Si on donne plus de visibilité aux situations de handicap, on fait comprendre aux Français que cela peut leur arriver demain sans dramatiser les choses. Un chantier va être ouvert avec Agnès Buzyn à la rentrée sur la prise en compte de la dépendance. Il faut qu’on puisse rapprocher les besoins des personnes handicapées vieillissantes et des personnes âgées. Un autre chantier est l’accès au droit puisque, aujourd’hui, en France, il faut prouver sa situation de handicap en passant en permanence des évaluations. C’est l’objet du rapport d’Adrien Taquet « Plus simple la vie », qui va jusqu’à parler de « harcèlement administratif », et dont nous expertisons les propositions afin d’annoncer rapidement des grands axes de simplification. Si un handicap est stable et déjà évalué, il faut ouvrir certains droits à vie. Il s’agit de rétablir la confiance entre personnes et administration, même si « confiance » peut vouloir dire « contrôle ».

Qu’en est-il de l’amélioration de l’accès aux soins des personnes handicapées ?

A ce sujet, on constate un problème de prévention : pour un diagnostic d’un cancer du sein pour une femme en établissement médico-social, la tumeur sera dix fois supérieure à celle d’une personne en ville… Il y a un manque d’accompagnement vers le soin, d’adaptation des cabinets médicaux, de recours à des complémentaires pour minimiser les restes à charge. Les professionnels doivent pouvoir sortir des établissements, aller vers l’hôpital.

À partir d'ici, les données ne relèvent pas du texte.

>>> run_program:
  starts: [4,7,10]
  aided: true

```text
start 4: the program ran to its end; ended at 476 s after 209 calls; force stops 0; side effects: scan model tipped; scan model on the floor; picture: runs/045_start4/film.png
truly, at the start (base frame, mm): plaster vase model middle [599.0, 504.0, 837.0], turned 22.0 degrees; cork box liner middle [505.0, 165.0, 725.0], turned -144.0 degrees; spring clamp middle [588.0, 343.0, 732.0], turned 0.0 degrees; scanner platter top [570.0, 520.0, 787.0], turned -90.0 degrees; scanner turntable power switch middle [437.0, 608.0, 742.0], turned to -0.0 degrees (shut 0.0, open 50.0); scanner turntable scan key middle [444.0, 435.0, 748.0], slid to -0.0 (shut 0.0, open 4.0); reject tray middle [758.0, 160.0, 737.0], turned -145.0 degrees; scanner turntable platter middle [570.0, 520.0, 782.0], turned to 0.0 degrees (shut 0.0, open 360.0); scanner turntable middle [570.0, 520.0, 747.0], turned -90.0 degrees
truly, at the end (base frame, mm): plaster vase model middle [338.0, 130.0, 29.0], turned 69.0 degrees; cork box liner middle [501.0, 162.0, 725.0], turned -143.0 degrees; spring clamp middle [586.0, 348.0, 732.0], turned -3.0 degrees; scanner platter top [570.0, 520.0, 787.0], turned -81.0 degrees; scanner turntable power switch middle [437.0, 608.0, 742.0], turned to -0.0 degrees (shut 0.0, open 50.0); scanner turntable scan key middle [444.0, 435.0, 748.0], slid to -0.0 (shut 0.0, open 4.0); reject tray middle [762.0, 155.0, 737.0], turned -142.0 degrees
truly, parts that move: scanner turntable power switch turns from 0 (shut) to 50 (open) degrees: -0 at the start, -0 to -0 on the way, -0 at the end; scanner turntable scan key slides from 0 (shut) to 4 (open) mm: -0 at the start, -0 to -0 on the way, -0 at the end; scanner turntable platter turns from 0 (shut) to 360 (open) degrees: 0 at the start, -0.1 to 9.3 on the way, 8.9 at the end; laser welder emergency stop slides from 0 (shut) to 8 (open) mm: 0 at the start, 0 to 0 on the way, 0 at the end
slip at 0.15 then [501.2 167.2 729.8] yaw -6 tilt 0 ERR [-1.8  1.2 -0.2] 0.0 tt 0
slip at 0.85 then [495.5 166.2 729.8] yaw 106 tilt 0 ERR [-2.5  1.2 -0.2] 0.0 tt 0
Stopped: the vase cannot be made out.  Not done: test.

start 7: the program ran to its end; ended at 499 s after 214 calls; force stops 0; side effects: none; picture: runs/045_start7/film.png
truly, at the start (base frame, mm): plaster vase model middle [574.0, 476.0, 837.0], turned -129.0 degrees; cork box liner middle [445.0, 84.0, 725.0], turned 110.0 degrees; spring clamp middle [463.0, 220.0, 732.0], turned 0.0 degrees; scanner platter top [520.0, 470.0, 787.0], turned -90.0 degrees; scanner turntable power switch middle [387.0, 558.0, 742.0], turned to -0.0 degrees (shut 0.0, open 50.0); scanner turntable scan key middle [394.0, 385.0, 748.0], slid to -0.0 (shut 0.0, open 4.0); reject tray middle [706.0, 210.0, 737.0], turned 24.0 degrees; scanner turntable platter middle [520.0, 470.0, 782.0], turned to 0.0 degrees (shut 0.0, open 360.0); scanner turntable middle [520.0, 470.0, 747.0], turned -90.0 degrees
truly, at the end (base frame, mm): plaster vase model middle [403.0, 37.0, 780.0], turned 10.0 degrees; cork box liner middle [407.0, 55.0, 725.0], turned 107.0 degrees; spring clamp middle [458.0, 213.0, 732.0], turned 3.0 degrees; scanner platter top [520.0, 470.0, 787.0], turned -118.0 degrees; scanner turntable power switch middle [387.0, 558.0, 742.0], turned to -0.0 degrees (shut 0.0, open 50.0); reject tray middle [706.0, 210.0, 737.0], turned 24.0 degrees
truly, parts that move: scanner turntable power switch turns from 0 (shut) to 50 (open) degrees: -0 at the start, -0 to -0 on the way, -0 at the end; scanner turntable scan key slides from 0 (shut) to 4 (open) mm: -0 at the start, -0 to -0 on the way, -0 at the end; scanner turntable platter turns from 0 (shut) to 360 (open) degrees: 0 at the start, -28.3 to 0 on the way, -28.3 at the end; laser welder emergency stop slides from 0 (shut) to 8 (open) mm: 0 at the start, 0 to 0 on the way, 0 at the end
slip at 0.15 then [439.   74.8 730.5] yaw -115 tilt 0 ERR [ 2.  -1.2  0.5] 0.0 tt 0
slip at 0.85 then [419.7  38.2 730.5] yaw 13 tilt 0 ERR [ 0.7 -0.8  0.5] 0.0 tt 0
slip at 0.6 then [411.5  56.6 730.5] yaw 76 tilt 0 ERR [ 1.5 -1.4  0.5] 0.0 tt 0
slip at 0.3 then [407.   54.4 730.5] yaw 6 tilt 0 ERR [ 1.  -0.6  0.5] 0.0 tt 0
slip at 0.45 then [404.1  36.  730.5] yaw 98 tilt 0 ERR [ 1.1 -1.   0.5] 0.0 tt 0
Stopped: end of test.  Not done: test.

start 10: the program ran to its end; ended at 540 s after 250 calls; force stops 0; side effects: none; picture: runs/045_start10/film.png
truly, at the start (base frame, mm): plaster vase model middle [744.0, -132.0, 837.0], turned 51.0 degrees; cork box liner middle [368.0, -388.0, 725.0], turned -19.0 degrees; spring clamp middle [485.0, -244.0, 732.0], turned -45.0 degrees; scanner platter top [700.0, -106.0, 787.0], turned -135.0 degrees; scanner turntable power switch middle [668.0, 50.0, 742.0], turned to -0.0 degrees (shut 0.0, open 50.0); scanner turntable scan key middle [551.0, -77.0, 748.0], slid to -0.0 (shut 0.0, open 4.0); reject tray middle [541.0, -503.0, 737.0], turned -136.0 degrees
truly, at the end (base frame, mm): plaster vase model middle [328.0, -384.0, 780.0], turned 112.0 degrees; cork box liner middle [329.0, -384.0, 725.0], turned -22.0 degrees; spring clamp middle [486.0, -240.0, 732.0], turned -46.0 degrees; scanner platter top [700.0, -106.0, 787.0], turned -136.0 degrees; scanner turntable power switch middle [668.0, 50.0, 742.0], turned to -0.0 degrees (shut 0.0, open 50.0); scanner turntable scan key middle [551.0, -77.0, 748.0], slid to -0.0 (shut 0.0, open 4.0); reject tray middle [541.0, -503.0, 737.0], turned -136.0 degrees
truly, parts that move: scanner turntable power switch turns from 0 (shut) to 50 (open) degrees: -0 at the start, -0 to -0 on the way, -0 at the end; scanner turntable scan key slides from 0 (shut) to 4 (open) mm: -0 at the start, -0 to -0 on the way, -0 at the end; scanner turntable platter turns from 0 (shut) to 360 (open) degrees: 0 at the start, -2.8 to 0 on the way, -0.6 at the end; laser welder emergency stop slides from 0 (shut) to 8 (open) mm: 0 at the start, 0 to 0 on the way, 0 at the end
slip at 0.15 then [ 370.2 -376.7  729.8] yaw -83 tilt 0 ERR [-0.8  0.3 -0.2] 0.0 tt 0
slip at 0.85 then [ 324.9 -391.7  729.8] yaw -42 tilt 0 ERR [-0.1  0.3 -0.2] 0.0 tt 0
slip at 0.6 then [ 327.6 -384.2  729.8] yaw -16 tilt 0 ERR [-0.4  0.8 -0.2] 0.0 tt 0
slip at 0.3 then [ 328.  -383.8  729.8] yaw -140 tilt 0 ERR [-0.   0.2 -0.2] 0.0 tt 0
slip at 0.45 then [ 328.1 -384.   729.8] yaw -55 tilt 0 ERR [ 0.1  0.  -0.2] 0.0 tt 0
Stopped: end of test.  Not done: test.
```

Et à l’inverse ils doivent pouvoir se déplacer des hôpitaux vers les établissements médico-sociaux. Beaucoup de personnes handicapées n’ont pas recours à une complémentaire par usure sociale car les dossiers sont complexes. C’est interpellant sur la capacité de l’Etat à accompagner les plus fragiles dans l’exercice de leurs droits. Ce n’est pas la prestation qui fait défaut mais le recours à cette prestation. Nous n’avons pas à rougir en France de l’aide financière apportée aux personnes, mais il ne faut pas oublier le chaînon manquant de l’accompagnement.

Un décret(1) permet de moduler les dotations des établissements médico-sociaux en fonction d’objectifs qui tiennent plus du respect d’un taux d’occupation maximal que de l’inscription dans un parcours de vie. N’est-ce pas un frein pour que ces établissements s’inscrivent dans le cadre de la « réponse accompagnée pour tous » ?

Non, c’est un outil de négociation avec chaque établissement. On ne peut pas se contenter de dire qu’il y a des milliers de personnes sans solution alors qu’il y a des places vacantes. C’est l’optimisation maximale des ressources du pays au service des personnes handicapées. Si les associations gestionnaires pensent que c’est un frein, on pourra en rediscuter.

Sophie Cluzel

Diplômée de Sup’ de Co’ Marseille, Sophie Cluzel fonde plusieurs associations de scolarisation d’enfants handicapés, avant de présider la Fnaseph et d’administrer l’Unapei.

Notes

(1) Décret n° 2018-519 du 27 juin 2018.